The past few weeks have been crazy for your old pal Scotty B, leaving me little time to review some of the concerts I’ve recently attended. So allow me to kill two birds with one stone for this week’s edition of Grousing The Aisles.

We’ll start by looking at RAQ’s first-ever performance at the beautiful new Highline Ballroom before moving onto Ween’s Friday night gig at NYC’s newest shitty venue, Terminal 5. Luckily high-quality recordings of both shows have surfaced, so you can listen to the shows I’m reviewing. You gotta love modern technology.

RAQ 11/24/2007 DAUD [FLAC, MP3, STREAM]

Photo by Dave Vann

It isn’t hard to have fun at a RAQ show. While they may not be breaking any new ground sonically, the Vermont quartet plays a mix of quirky originals and killer covers that keeps the crowd both entertained and dancing. The energy that the crowd gave the band and vice versa at Highline Ballroom a few weeks ago was pretty cool to watch.
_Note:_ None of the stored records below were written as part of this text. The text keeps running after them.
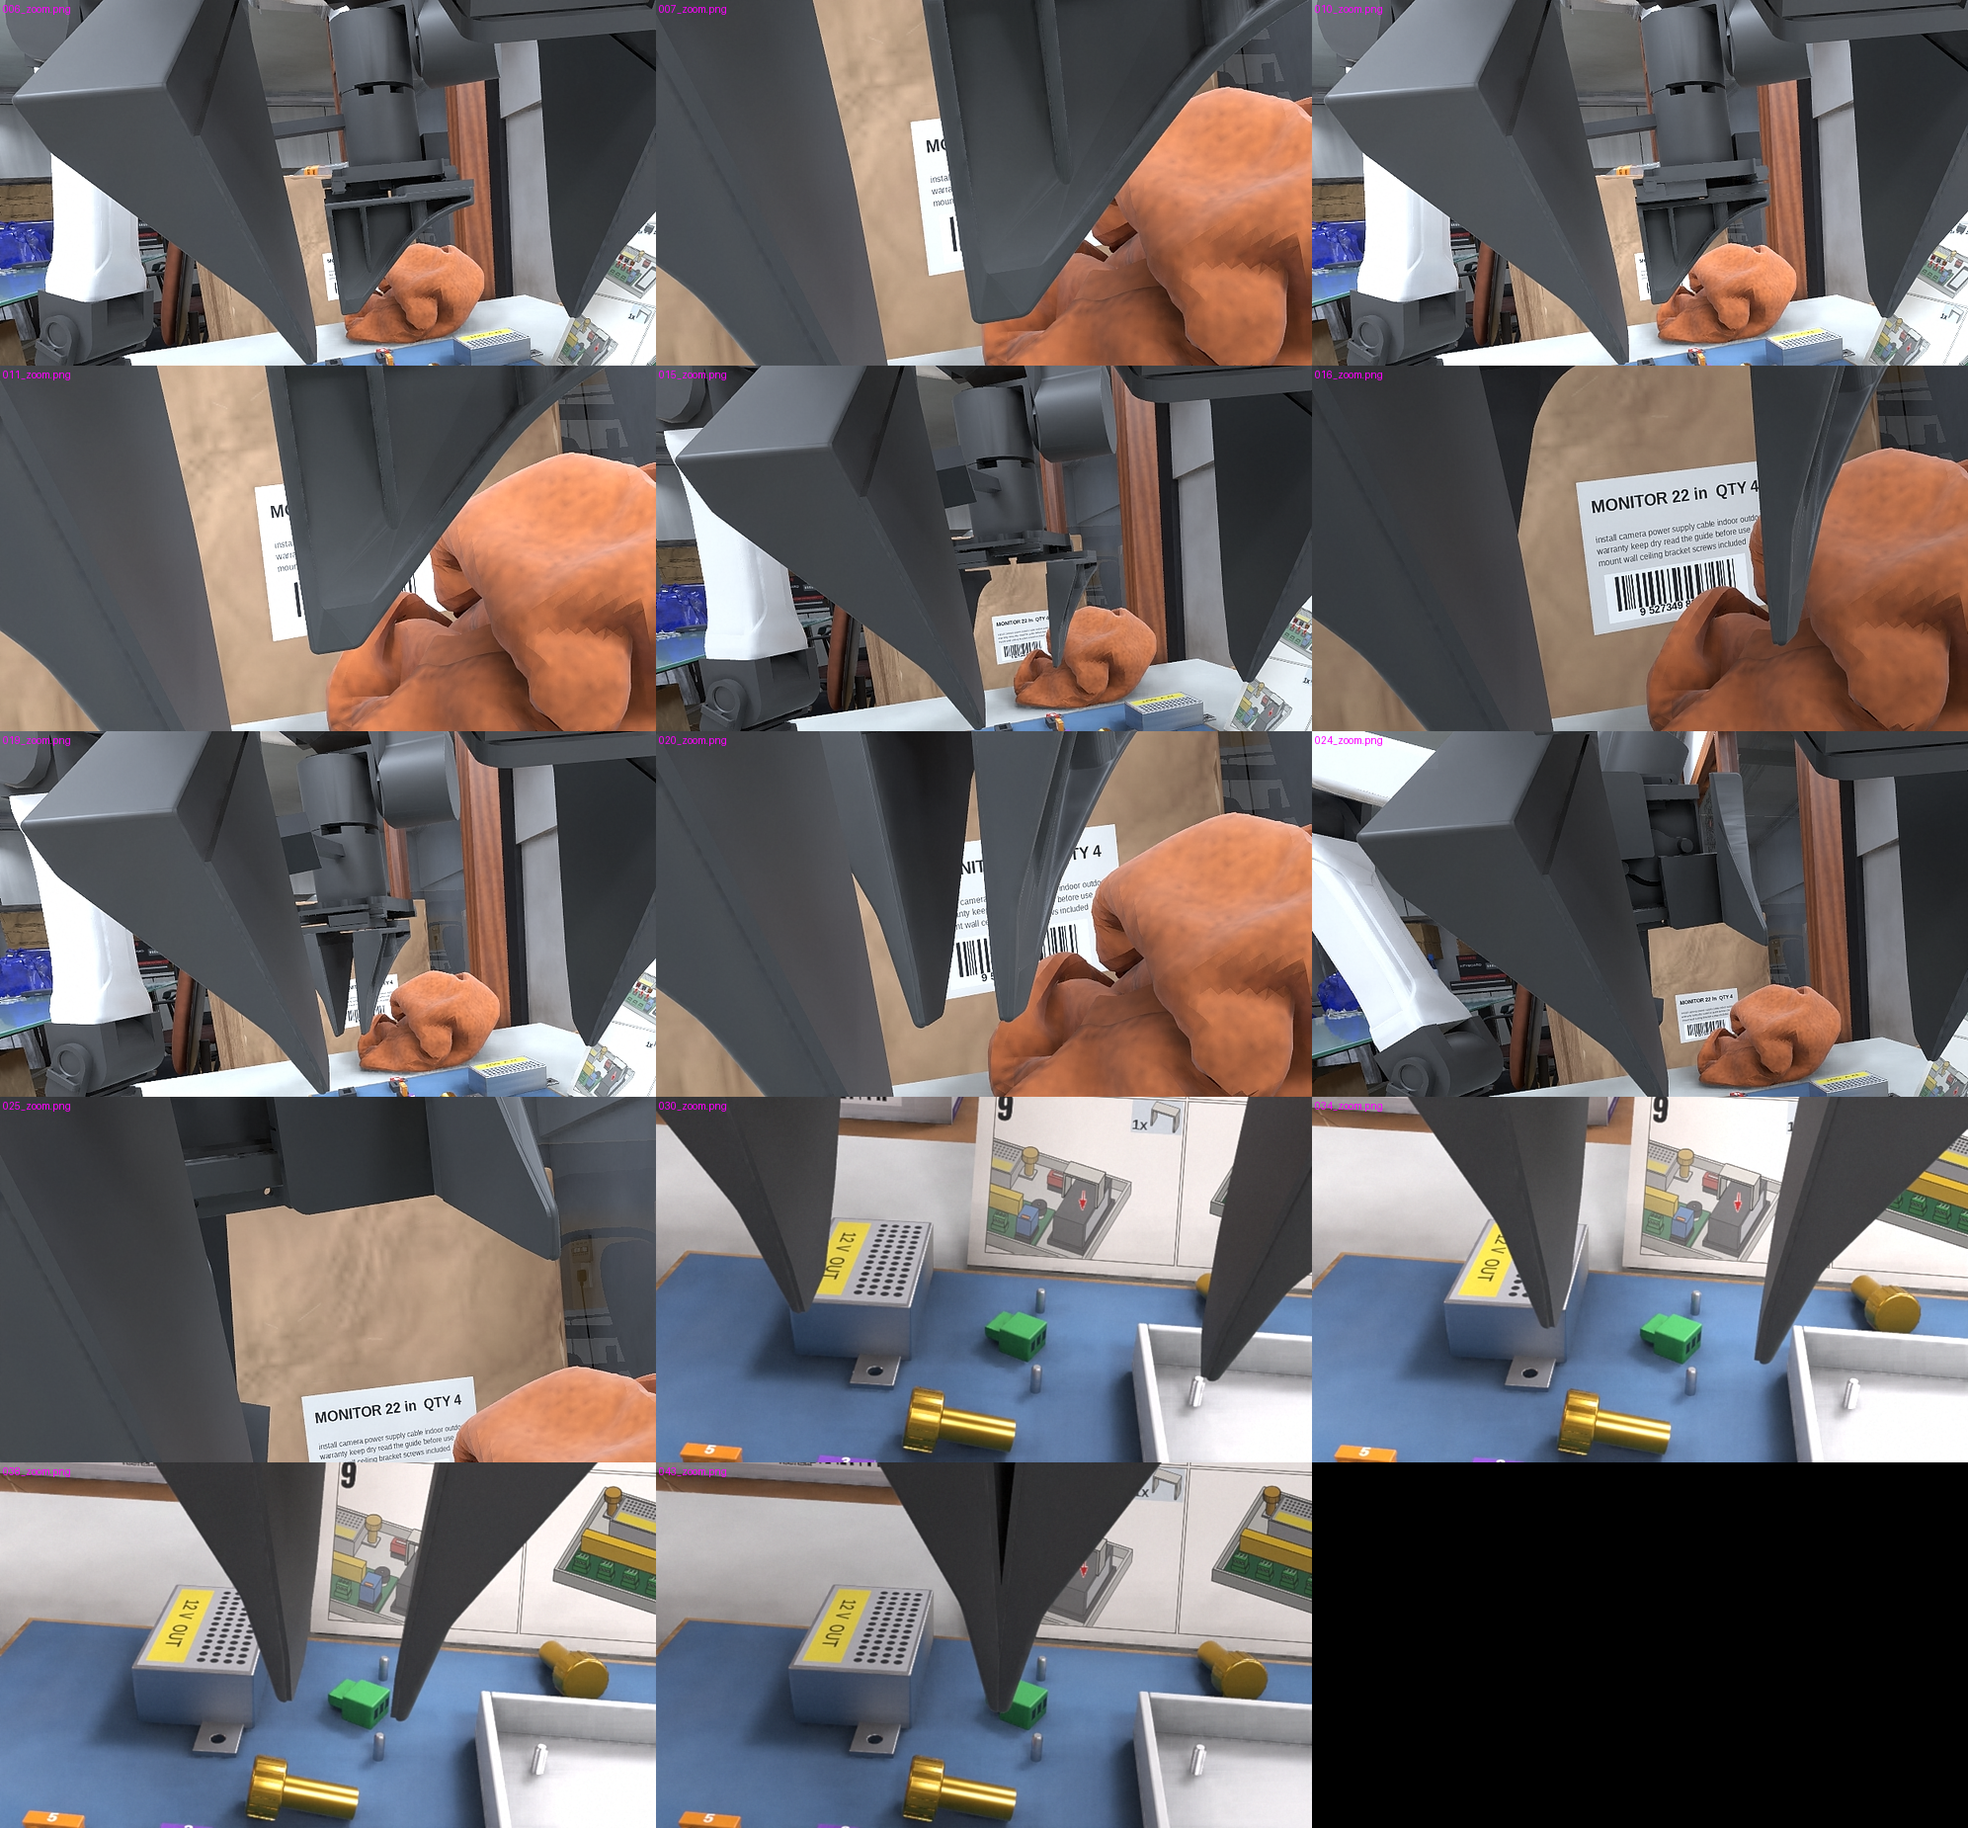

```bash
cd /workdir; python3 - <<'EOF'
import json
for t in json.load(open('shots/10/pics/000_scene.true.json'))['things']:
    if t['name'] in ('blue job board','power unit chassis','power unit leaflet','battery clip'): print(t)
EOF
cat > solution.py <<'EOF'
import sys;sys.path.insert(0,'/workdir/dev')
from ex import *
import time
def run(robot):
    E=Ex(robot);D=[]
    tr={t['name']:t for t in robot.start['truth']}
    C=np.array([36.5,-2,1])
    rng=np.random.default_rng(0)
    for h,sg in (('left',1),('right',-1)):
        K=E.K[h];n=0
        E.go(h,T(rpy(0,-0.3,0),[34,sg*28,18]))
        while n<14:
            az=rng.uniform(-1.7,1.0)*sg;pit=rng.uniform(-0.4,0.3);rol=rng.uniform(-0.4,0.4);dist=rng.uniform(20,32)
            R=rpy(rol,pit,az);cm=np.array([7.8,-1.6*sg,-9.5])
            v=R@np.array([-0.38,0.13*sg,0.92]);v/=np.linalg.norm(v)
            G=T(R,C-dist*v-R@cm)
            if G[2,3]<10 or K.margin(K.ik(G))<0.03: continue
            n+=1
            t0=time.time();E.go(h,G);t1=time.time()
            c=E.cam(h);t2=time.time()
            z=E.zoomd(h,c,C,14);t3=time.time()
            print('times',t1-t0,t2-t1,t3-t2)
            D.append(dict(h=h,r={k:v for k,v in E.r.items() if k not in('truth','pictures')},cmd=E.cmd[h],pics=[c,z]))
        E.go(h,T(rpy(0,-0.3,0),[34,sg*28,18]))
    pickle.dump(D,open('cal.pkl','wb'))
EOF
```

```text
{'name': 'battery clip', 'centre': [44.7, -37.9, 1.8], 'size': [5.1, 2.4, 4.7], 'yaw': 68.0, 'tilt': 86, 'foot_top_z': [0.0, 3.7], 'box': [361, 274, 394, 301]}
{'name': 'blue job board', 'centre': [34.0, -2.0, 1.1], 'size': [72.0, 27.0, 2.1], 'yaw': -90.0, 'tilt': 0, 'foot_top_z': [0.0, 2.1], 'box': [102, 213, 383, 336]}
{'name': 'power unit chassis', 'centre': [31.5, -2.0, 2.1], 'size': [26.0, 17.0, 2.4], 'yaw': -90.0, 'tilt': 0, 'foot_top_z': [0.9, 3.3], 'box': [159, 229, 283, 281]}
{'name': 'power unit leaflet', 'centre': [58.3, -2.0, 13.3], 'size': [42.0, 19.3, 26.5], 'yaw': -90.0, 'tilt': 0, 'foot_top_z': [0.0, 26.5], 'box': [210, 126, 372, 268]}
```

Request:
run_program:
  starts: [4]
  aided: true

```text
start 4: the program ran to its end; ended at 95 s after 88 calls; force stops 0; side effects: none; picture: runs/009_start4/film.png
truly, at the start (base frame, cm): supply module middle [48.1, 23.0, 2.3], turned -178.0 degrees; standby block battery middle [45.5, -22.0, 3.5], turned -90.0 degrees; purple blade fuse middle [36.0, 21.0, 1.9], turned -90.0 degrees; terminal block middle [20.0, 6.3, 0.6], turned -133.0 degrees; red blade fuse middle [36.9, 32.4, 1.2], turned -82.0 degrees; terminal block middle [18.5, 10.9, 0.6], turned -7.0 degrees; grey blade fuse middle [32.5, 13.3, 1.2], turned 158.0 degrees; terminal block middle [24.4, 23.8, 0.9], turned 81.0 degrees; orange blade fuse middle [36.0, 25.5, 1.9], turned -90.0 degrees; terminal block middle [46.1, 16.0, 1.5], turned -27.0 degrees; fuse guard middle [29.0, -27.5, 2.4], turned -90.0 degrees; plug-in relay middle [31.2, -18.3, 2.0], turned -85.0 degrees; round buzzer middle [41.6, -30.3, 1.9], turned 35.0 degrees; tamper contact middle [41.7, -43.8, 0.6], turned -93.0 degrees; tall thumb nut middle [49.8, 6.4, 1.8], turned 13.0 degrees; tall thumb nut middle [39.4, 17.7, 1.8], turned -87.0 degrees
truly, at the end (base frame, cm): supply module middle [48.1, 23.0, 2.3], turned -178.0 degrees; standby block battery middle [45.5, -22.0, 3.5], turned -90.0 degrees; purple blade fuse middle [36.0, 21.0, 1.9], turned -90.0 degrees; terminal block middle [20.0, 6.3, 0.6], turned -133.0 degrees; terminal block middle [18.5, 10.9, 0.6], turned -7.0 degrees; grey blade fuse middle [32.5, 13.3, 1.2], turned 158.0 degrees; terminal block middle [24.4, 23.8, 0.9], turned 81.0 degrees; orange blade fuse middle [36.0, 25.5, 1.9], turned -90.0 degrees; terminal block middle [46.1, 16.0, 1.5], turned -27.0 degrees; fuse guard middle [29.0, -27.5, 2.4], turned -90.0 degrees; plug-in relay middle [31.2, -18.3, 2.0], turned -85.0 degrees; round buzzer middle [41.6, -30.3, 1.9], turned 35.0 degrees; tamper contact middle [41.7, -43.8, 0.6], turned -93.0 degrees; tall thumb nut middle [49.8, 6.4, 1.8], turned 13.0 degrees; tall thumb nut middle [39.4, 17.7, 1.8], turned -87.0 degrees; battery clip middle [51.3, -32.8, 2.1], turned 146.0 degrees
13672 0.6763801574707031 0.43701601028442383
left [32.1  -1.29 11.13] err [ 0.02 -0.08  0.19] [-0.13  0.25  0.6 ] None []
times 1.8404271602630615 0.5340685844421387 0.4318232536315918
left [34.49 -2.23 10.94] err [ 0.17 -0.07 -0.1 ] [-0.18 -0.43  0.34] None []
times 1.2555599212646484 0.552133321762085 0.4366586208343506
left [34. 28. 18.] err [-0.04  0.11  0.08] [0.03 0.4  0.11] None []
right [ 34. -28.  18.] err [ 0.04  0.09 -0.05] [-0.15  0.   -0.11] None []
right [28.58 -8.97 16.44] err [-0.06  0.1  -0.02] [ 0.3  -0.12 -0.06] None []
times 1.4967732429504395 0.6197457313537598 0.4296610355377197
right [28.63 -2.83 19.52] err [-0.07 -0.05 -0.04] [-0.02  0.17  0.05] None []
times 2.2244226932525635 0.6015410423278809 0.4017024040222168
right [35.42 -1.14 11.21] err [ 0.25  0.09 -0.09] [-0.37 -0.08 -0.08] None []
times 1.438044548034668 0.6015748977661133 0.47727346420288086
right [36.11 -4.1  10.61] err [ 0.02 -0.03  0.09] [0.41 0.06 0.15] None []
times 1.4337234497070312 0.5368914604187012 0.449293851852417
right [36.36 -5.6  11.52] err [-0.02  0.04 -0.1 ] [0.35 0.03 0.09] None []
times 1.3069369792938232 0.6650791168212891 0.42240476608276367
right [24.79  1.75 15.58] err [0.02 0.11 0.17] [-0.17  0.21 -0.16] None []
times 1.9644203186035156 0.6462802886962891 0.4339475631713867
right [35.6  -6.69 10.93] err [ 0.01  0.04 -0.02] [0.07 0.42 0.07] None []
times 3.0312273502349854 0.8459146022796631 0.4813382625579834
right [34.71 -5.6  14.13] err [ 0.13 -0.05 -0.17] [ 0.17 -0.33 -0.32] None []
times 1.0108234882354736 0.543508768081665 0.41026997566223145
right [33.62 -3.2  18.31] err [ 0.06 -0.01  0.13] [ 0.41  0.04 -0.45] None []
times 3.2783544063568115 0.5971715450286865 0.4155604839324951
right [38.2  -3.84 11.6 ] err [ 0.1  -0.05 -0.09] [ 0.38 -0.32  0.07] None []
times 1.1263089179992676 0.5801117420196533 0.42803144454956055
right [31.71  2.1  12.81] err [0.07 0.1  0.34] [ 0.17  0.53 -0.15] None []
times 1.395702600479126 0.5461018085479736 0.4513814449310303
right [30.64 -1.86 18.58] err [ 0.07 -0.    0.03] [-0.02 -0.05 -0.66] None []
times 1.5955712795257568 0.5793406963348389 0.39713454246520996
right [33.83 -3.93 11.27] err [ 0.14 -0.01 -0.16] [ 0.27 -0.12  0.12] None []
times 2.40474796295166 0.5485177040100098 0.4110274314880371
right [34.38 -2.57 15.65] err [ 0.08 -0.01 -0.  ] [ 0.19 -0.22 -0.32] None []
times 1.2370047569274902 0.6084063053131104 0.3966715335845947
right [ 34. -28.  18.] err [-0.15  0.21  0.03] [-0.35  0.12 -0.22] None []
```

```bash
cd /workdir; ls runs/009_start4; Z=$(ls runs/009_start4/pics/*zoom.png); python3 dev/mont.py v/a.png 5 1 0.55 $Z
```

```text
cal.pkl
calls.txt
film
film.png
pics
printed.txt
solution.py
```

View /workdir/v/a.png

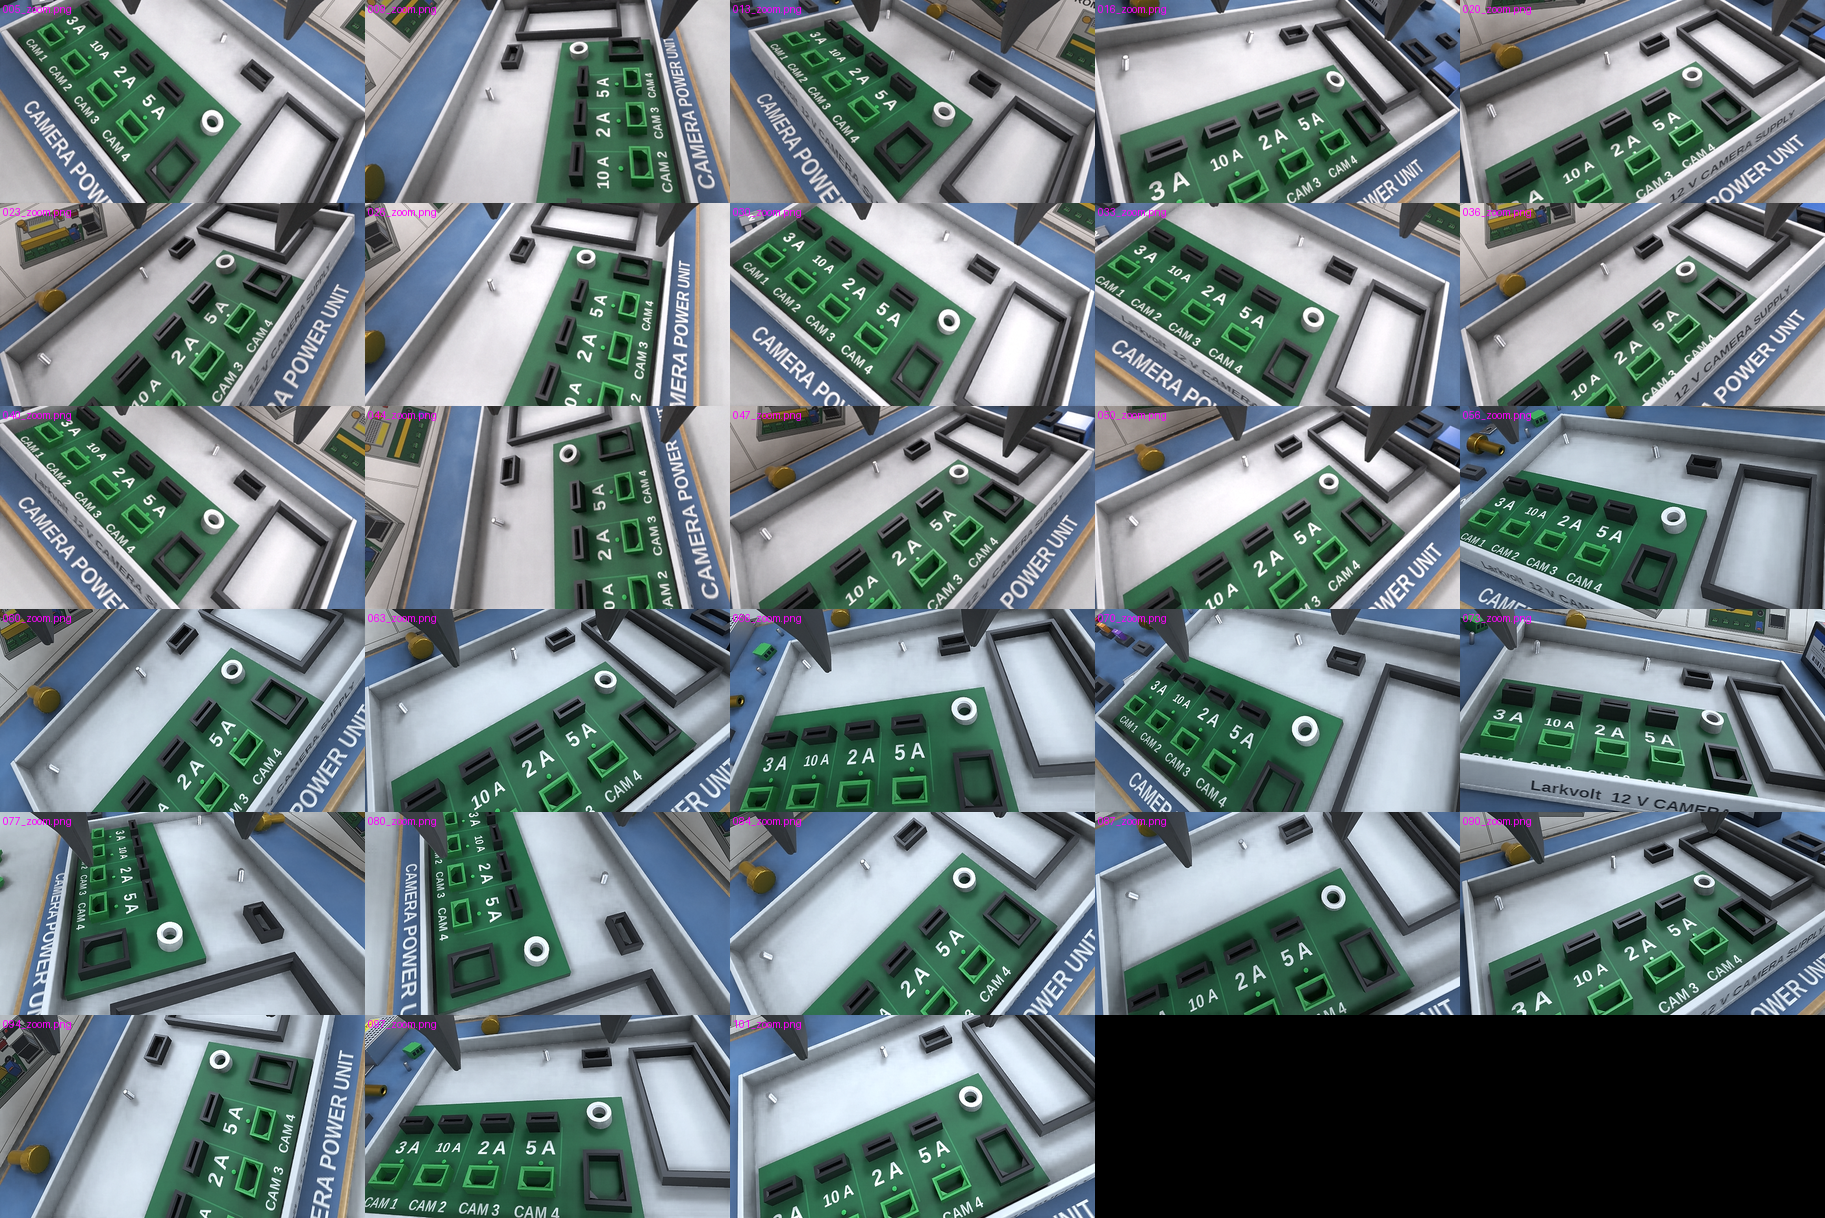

Everyone in the venue (besides me) seemed like longtime RAQ fans, and they consequently hung on every note the band played.

Keyboardist Todd Stoops is a guy most people either think is the best thing since sliced bread or the most annoying musician they’ve ever heard. Personally, I think Stoops’ spastic style adds some originality to both the jams and songs themselves. Check out Shirley Be A Drooler for a taste of Stoops’ hyper organ-playing or Clamslide for a sample of what he can do on the piano. Guitarist Chris Michetti shredded his way through the evening, starting with rapid-fire runs during the cover of AC/DC’s It’s A Long Way to The Top that opened the show before exhibiting a more melodic side of his fretwork on Carbohydrates Are The Enemy > Freya > Carbohydrates Are The Enemy. Read on for much more…

My favorite part of the RAQ show came towards the end of the 90-minute-plus first set when they dropped Otis Spode. Otis Spode is one of RAQ’s newest tunes, and it could be the best composition they’ve written in years. You gotta love a song that sounds like it was written by Nikki Sixx and Frank Zappa with a hint of Rush thrown in. Other highlights included a fun cover of Van Halen’s Jump, the jam out of Helter Skelter and the Will Run closer that contained elements of the Dead’s Scarlet > Fire transition.

It’s been a few weeks since this gig, and some of the songs RAQ played are still stuck in my head. The choruses of Silhouette and Gabvonie continue to play on repeat in my mind. These guys sure to know how to write catchy tunes, even the instrumentals like Carbs stick with you after the show. RAQ brings the Donkey Show to Texas this weekend, where they will play two gigs at Austin’s Club 115.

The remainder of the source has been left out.